How the rising cost of essentials has tightened the squeeze on family incomes

0 comments

Estimated reading time: 5 minutes

Moussa_HaddadNew research suggests that benefit cuts, harsher benefit rules and the rising costs of essentials are all hitting poor families in the UK at the same time. This can only serve to reinforce the urgency of making sure people on low incomes are protected, writes Moussa Haddad.

The years since the financial crisis have been a tough time for those on the lowest incomes. Policies of austerity in response to the economic downturn have hit the poorest the hardest.

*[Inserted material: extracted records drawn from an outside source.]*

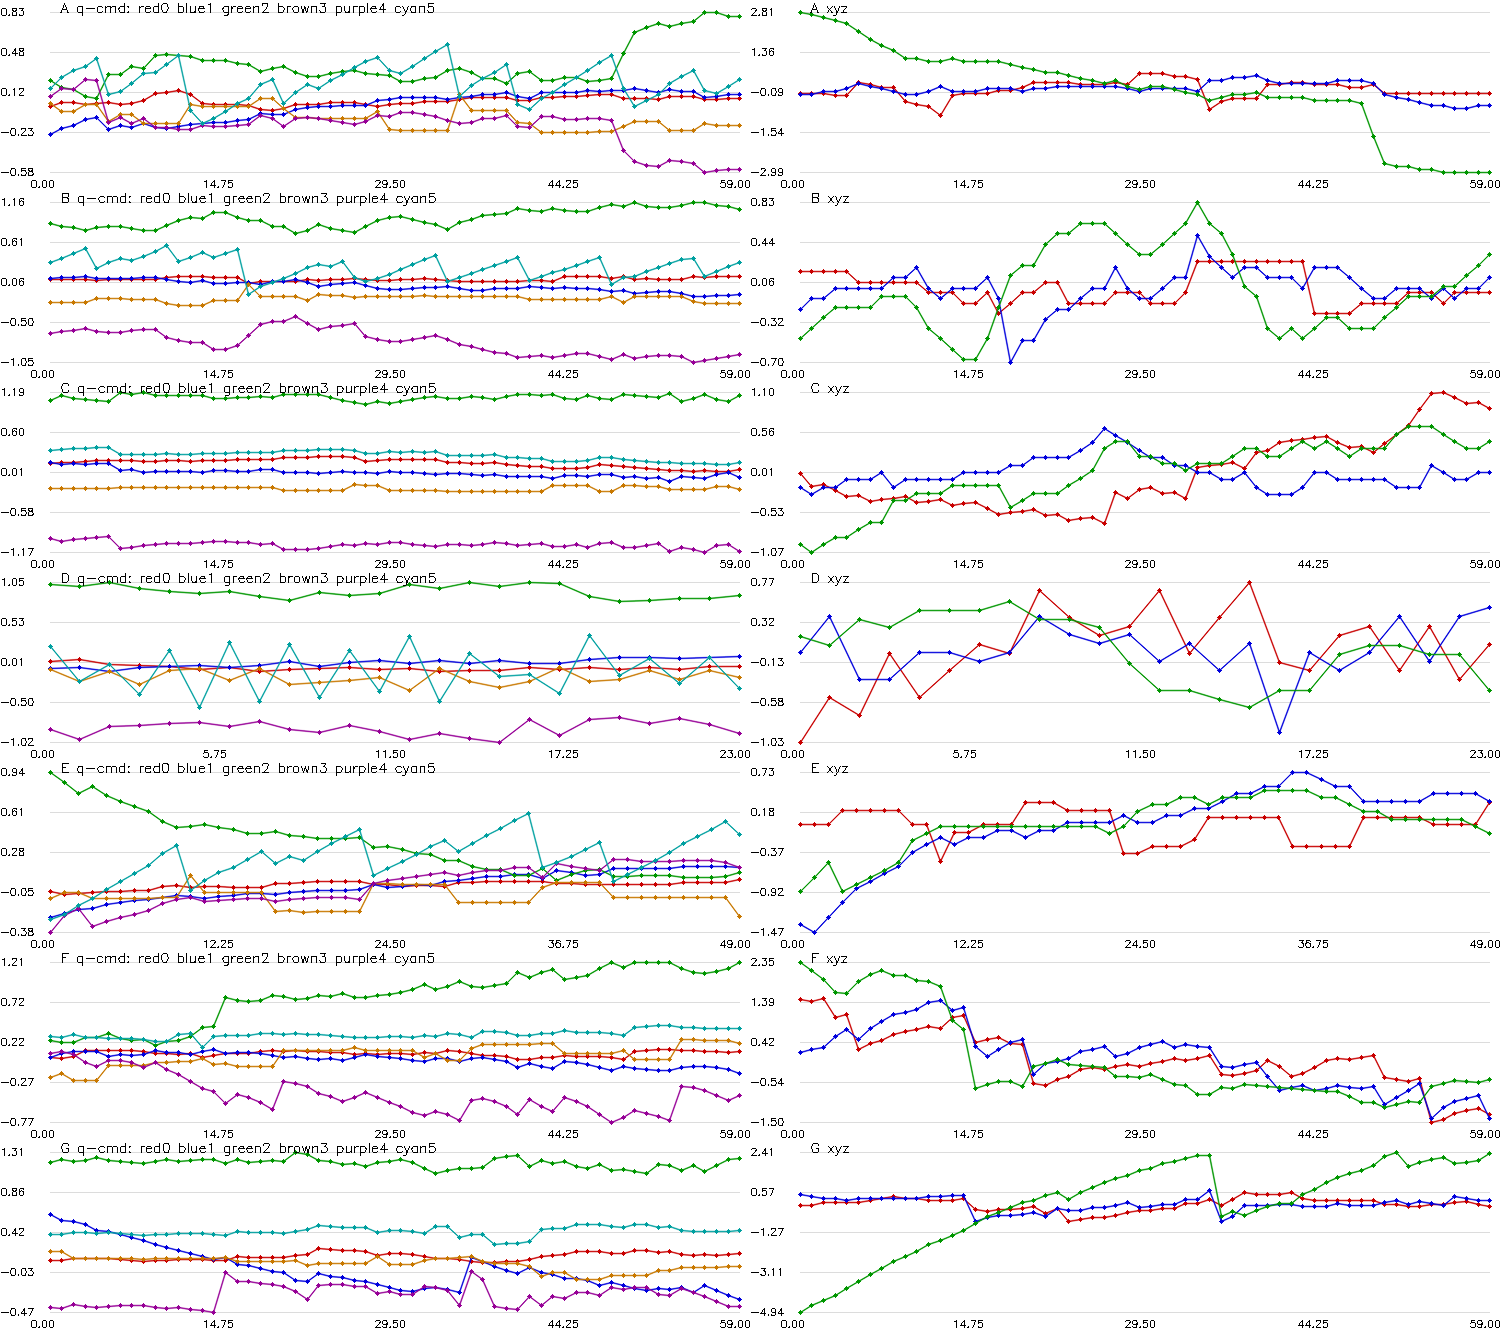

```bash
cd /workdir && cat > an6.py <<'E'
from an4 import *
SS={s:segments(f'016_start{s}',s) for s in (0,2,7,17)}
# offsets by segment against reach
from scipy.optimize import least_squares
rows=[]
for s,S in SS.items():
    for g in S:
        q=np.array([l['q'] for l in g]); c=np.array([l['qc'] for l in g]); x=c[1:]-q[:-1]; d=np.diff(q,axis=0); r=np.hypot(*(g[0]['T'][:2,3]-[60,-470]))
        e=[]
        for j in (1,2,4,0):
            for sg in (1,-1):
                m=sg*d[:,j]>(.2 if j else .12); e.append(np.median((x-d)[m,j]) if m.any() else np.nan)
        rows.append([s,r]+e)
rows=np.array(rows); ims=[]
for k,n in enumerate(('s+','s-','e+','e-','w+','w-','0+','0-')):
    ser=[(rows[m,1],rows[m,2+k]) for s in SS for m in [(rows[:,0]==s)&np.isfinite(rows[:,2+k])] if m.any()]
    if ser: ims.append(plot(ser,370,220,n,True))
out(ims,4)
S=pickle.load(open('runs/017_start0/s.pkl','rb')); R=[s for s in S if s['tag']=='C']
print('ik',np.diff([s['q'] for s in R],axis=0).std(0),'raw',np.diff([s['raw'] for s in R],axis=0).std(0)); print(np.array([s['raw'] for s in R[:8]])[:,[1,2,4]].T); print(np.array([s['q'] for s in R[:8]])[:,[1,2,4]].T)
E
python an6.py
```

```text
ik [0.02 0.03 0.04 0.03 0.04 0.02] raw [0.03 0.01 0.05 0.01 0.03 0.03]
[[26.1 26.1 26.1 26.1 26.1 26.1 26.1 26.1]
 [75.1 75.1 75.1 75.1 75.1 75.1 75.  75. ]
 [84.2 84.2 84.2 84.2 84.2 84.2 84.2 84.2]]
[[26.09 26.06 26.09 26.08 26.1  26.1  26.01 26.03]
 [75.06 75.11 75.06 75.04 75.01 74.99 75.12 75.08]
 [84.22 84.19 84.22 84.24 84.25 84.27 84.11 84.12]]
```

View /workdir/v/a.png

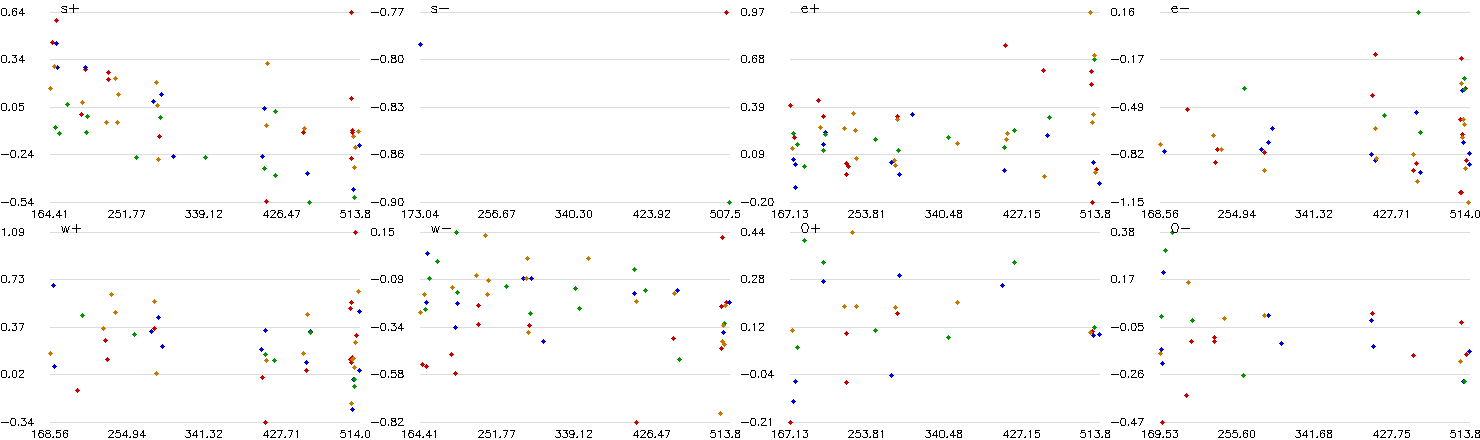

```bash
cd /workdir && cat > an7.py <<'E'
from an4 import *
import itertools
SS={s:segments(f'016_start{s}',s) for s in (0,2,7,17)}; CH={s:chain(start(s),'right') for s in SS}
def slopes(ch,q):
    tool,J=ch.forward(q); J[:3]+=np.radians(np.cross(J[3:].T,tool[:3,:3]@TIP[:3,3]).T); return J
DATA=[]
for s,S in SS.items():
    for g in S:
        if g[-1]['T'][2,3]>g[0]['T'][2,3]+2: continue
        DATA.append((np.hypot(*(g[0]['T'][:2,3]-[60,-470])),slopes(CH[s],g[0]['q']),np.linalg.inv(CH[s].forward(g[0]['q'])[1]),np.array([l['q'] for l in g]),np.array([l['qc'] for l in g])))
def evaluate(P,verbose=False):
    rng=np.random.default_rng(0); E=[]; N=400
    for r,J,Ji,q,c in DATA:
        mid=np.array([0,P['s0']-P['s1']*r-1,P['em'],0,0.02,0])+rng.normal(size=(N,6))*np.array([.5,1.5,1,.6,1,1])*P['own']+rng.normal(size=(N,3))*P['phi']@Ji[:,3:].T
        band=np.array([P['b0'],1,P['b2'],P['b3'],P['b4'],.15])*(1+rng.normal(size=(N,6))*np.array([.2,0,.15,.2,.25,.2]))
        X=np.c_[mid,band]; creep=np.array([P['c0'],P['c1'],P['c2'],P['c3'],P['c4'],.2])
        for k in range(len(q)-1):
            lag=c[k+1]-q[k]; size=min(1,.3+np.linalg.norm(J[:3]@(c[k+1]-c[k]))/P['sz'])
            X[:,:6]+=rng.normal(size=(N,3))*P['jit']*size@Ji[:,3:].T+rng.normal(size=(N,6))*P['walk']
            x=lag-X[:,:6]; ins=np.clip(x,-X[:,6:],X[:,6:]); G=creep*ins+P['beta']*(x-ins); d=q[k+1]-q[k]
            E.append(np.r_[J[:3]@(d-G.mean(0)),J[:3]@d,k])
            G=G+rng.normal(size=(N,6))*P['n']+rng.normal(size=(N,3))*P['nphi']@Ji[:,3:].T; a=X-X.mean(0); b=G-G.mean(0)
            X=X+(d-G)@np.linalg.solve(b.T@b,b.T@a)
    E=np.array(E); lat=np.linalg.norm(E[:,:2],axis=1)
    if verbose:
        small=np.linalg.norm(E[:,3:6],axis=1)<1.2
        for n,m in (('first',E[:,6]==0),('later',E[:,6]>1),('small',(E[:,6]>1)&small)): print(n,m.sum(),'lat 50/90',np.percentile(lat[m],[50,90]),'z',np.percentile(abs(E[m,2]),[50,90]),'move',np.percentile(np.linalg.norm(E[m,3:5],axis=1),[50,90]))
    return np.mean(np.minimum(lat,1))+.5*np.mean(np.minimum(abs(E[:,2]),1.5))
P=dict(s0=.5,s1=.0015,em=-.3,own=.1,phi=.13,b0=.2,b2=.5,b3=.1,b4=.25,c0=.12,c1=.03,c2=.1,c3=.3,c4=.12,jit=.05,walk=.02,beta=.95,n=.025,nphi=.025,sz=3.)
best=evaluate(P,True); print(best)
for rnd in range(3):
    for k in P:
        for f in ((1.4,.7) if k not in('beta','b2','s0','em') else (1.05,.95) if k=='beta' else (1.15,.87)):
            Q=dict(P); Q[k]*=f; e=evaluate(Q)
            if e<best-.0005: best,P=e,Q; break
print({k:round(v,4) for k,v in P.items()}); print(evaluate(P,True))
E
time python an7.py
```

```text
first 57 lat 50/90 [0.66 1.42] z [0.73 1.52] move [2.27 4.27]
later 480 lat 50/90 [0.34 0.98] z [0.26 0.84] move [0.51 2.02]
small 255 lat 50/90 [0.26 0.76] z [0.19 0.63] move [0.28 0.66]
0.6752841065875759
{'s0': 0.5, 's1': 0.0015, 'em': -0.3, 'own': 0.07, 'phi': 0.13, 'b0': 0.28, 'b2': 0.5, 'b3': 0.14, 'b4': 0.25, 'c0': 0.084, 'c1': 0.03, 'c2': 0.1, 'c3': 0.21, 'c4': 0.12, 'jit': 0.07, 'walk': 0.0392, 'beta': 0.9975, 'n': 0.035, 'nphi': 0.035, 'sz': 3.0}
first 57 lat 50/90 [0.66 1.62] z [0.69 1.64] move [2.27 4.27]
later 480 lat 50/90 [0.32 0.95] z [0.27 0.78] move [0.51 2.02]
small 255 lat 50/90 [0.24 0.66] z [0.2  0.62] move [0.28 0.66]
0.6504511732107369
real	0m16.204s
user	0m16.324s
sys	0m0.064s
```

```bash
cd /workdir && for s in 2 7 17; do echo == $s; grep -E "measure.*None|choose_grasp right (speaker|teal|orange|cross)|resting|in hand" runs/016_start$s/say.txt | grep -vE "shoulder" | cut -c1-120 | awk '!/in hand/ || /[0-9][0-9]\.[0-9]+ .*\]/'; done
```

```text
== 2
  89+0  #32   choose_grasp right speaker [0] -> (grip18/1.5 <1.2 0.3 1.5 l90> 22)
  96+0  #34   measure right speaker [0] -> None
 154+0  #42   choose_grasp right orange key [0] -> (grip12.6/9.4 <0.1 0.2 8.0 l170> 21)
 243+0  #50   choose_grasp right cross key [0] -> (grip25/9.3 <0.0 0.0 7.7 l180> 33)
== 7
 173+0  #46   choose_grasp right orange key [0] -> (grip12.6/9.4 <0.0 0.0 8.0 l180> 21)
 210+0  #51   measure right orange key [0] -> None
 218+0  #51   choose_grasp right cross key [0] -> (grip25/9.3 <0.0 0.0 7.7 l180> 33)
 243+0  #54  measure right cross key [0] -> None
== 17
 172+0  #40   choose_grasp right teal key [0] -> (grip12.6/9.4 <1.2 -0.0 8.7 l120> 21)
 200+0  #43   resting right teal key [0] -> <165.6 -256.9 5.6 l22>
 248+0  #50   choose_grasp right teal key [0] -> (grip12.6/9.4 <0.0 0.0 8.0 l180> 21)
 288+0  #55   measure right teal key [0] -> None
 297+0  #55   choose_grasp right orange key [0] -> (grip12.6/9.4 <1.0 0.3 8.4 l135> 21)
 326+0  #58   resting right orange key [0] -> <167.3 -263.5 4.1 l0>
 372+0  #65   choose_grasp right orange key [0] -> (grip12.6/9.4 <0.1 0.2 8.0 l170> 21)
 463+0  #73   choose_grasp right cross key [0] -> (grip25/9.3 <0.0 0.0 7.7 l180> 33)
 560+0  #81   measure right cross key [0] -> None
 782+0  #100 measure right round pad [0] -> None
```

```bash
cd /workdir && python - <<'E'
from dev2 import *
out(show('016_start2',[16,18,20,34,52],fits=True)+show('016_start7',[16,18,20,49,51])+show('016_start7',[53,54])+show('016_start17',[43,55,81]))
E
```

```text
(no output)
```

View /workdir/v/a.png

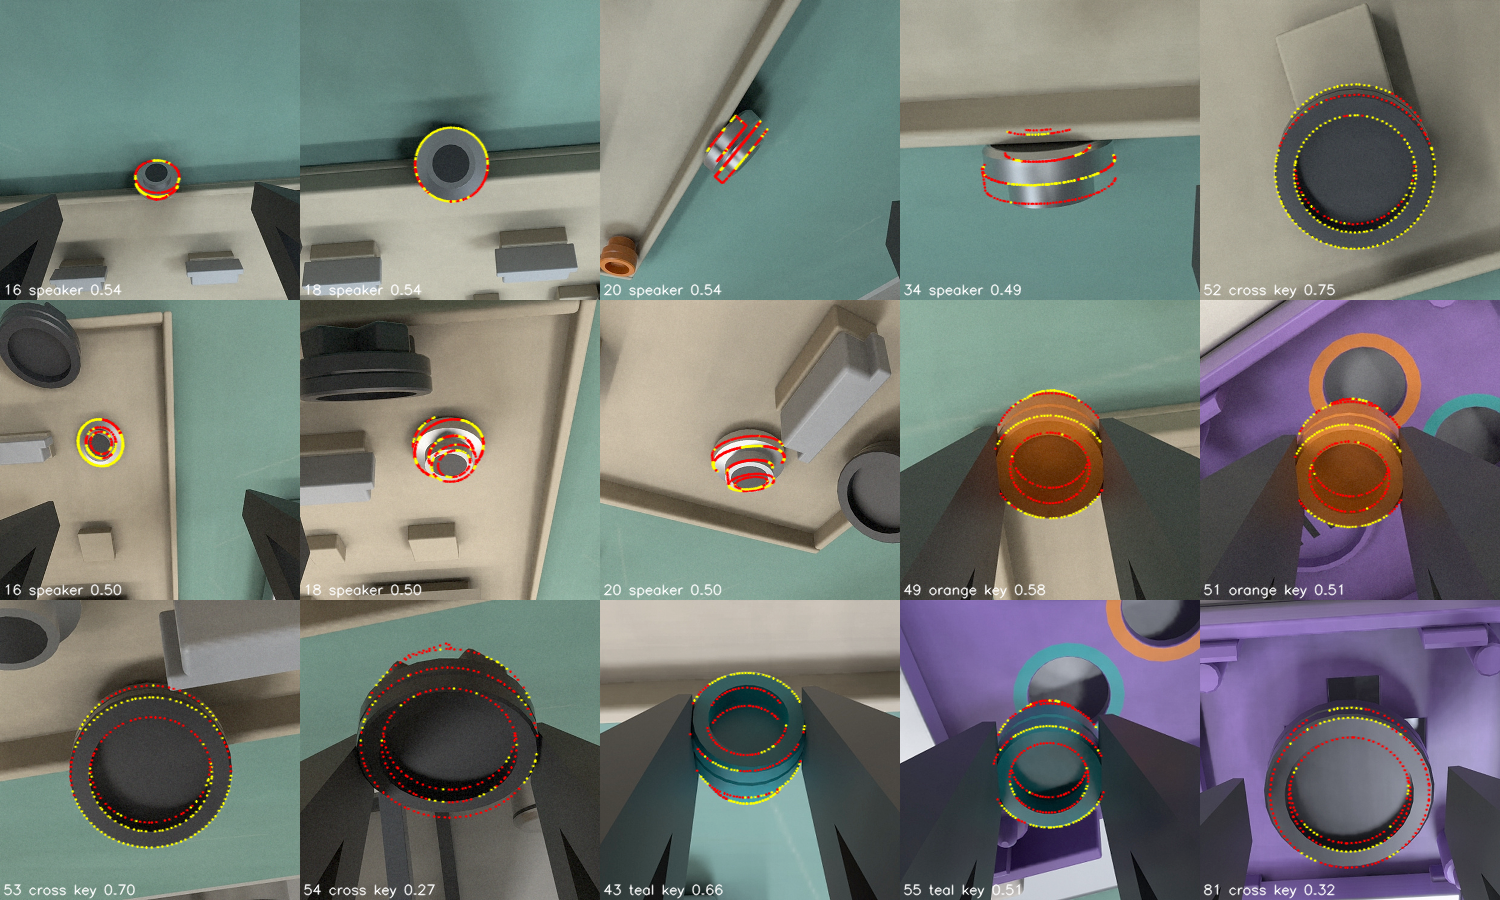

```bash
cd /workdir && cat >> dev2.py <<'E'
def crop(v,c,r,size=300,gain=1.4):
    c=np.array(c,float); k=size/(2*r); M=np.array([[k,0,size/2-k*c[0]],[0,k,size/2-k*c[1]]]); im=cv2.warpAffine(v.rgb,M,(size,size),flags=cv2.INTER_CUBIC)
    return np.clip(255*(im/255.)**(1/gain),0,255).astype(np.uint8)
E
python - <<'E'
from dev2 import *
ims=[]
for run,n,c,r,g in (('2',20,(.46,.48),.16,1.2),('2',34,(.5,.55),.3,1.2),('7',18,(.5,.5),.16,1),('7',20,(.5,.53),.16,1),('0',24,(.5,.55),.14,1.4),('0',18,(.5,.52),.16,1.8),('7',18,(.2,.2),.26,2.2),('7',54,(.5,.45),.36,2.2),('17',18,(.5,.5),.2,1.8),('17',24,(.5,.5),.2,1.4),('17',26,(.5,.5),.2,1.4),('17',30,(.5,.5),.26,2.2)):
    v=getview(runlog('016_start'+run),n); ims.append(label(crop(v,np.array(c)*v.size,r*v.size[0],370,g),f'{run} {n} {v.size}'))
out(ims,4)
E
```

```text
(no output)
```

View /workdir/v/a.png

We have many of the pieces of the picture already. The final verdict on tax and benefit redistribution under this government is in from the IFS, and they show the two poorest tenths losing the most, followed by the richest tenth, with those on middle to upper-middle incomes well protected. Indeed, this transfer of resources made no contribution to deficit reduction. We know the enormous impact of uprating decisions taken in this Parliament, with child benefit alone losing 14 per cent of its value. The IFS projection that child poverty will hit four million this year – a rise of 400,000 over the current Parliament – singles out uprating as a key reason. By 2020, poverty will have risen by 700,000.

We know, too, that these figures understate the impact on the budgets of those on the lowest incomes. Poor people have been affected most by inflation in recent years. And parents especially: the minimum cost of raising a child has risen by 8 per cent for a couple and 11 per cent for a lone parent in the two years since CPAG started, once again, to measure it. Moreover, looking beyond individual household budgets, cuts to public services affect low income groups disproportionately. To this we can add evidence on differential inflation affecting the poorest families most, and research showing that poorer areas have been hardest hit by public spending cuts.

Bad as things have been, research commissioned by CPAG suggests even this litany of woe may understate the impact on low income households. To explain this, we need to delve a little way into the past. For those claiming benefits, the years before the financial crisis were no land of milk and honey. Benefits rose with prices from 1980 through to 2010, and as a result fell in that time from around a fifth to around a tenth of average earnings. Yet, as the chart below demonstrates, between 1992 (a year chosen on the basis of data availability) and around the mid-2000s, benefit claimants were to some extent insulated from that fall away from the mainstream of society by low increases or even falls in the cost of essentials. (The chart presents individual JSA for the purposes of simplicity; couple JSA and other income replacement benefits show a near-identical picture.)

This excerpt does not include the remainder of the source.